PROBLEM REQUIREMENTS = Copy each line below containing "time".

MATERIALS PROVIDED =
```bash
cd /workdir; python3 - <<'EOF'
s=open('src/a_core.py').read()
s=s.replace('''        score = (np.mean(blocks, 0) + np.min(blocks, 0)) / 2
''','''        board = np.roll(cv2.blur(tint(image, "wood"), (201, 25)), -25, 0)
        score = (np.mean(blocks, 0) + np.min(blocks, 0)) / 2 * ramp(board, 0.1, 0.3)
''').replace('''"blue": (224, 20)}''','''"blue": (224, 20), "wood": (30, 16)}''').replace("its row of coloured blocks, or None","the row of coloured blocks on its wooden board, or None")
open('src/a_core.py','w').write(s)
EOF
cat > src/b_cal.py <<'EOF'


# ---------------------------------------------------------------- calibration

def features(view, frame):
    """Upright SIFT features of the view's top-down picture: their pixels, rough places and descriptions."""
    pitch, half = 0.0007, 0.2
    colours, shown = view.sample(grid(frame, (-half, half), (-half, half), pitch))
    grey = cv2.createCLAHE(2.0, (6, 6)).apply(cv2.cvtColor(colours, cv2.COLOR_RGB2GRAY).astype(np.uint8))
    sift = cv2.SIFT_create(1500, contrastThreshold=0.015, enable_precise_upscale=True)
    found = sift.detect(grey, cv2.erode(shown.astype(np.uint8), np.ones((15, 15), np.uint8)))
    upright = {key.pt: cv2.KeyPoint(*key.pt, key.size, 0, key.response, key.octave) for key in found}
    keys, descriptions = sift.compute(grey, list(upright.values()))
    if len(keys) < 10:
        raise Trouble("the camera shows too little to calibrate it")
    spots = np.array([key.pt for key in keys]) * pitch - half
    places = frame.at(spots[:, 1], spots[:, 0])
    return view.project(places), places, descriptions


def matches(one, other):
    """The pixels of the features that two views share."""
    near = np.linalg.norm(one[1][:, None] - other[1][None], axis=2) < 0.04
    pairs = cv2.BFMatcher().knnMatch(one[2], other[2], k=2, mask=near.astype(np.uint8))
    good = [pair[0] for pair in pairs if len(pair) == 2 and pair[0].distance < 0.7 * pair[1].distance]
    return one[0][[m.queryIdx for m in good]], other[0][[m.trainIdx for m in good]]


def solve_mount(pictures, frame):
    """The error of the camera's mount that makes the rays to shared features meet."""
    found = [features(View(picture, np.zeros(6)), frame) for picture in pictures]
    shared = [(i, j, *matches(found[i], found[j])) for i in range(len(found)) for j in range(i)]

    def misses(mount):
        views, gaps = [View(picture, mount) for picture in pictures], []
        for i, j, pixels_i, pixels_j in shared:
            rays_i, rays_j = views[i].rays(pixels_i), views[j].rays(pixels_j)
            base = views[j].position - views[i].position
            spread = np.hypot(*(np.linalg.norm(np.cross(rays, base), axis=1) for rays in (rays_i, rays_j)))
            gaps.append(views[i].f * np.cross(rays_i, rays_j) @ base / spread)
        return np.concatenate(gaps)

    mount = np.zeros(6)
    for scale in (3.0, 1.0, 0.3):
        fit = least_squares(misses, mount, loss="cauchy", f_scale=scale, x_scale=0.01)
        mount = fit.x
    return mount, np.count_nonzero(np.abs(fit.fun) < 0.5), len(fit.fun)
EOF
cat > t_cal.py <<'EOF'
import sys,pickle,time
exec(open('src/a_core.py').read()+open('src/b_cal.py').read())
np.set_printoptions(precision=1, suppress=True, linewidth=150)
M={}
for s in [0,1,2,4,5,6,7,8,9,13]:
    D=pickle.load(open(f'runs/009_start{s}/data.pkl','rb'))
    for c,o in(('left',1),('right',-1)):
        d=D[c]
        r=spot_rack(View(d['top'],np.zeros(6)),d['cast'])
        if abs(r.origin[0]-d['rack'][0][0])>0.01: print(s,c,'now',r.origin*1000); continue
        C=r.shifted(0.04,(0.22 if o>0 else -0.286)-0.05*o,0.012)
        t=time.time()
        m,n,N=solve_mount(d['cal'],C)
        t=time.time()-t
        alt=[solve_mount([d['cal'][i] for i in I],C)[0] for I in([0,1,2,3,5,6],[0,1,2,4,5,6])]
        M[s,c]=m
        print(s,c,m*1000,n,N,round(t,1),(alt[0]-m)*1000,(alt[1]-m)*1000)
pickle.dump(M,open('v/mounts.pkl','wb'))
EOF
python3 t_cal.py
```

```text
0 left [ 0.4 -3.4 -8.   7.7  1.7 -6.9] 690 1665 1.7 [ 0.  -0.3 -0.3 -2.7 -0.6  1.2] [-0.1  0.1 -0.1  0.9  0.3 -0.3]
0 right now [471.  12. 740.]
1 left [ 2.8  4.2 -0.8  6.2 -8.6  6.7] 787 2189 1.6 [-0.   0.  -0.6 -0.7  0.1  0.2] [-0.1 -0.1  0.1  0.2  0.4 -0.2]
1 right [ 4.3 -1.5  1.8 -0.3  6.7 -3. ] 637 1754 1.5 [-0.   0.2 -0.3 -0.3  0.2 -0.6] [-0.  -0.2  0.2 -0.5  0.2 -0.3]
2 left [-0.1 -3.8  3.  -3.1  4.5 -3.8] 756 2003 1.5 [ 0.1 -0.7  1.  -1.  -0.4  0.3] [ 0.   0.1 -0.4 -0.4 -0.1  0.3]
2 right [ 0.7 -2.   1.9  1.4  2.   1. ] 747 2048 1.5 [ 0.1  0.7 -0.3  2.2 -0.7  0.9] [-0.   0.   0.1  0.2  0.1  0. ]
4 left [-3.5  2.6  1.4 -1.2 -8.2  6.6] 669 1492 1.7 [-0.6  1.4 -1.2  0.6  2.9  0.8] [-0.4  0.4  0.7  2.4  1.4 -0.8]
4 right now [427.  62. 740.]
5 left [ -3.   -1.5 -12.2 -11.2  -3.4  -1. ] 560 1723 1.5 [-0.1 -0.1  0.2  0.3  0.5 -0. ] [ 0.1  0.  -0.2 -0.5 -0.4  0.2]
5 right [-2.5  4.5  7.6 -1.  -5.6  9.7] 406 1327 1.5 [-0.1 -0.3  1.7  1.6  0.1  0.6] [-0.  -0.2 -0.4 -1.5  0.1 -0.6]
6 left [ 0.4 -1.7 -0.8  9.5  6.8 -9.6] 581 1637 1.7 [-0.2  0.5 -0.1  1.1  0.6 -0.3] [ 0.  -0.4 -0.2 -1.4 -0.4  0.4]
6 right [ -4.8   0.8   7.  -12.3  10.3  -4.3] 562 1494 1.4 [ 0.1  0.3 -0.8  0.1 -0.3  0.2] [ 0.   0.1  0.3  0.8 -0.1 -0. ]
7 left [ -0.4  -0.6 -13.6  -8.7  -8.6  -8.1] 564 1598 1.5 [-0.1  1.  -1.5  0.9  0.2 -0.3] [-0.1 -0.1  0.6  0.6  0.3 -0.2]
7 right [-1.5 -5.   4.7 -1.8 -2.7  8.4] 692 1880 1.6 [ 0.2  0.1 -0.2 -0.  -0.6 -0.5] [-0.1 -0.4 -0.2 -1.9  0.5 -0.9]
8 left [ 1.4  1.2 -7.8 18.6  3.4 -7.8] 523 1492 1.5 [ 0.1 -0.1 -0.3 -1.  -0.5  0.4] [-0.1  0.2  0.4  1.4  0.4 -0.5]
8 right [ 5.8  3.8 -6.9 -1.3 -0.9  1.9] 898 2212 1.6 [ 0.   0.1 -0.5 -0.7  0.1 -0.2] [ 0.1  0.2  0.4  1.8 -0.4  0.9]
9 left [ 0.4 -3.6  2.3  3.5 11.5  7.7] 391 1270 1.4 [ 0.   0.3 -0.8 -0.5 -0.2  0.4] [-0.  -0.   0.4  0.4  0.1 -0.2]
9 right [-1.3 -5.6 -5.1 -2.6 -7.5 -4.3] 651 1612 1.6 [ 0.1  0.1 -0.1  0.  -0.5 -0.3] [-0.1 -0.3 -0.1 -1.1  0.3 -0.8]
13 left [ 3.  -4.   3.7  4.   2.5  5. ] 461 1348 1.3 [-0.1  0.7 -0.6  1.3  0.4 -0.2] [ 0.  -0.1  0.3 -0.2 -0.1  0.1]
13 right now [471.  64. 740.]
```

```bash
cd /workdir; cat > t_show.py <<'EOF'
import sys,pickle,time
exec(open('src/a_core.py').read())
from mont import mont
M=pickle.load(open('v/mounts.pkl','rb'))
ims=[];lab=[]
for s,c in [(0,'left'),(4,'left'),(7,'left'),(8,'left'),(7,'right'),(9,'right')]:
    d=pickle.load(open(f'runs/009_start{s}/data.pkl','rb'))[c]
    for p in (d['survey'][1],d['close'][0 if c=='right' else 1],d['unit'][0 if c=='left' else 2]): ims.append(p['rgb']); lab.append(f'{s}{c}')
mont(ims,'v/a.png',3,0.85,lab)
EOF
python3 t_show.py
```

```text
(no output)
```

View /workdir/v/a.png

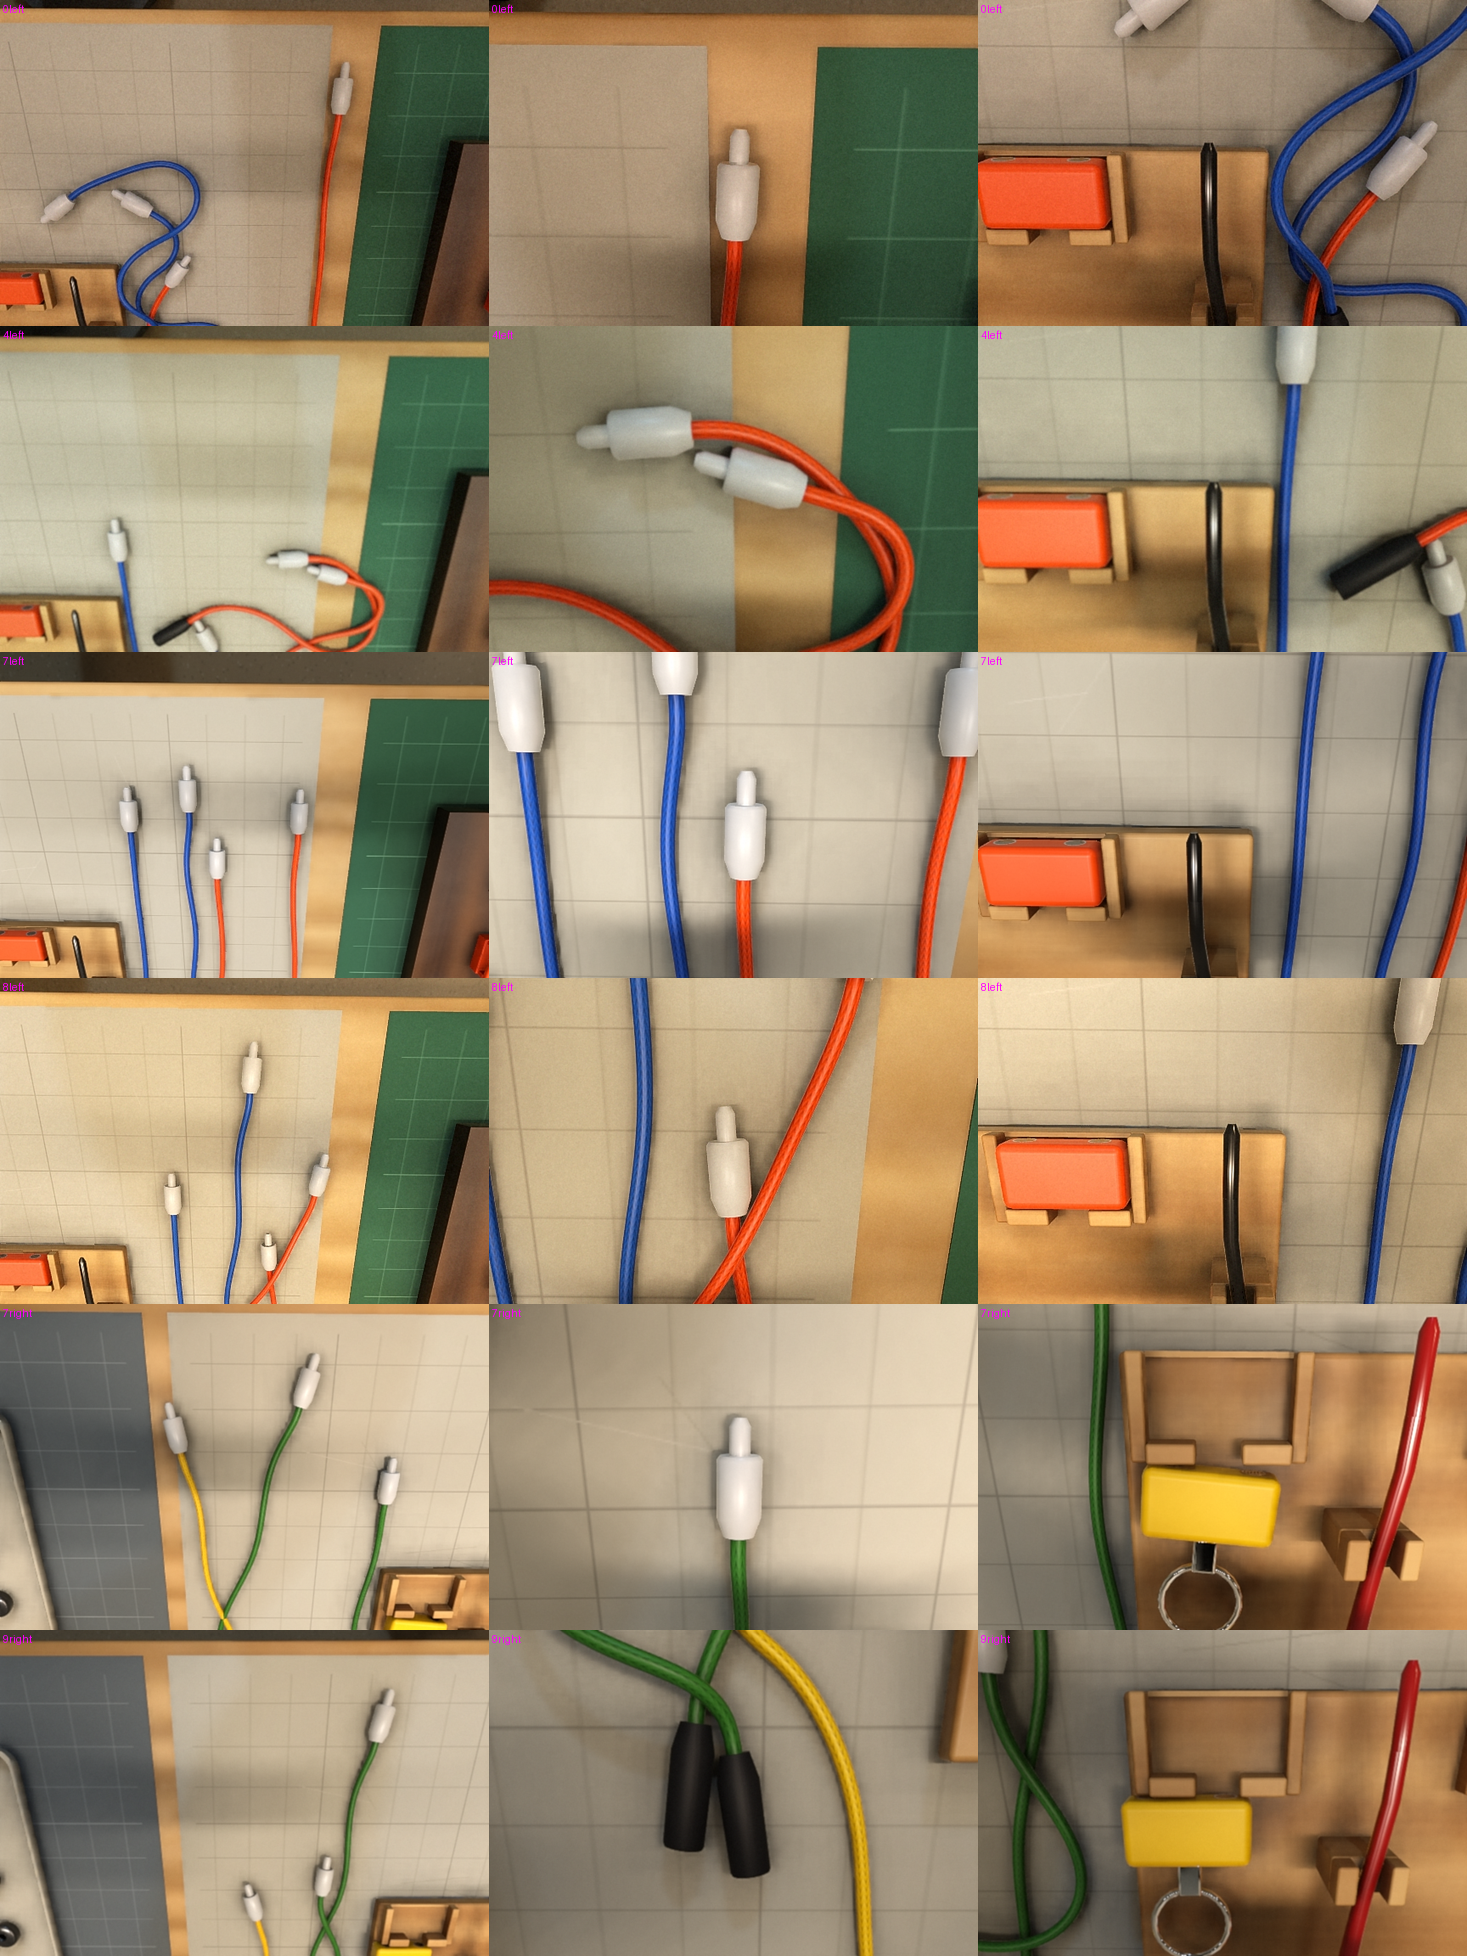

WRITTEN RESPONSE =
import sys,pickle,time
        t=time.time()
        t=time.time()-t
import sys,pickle,time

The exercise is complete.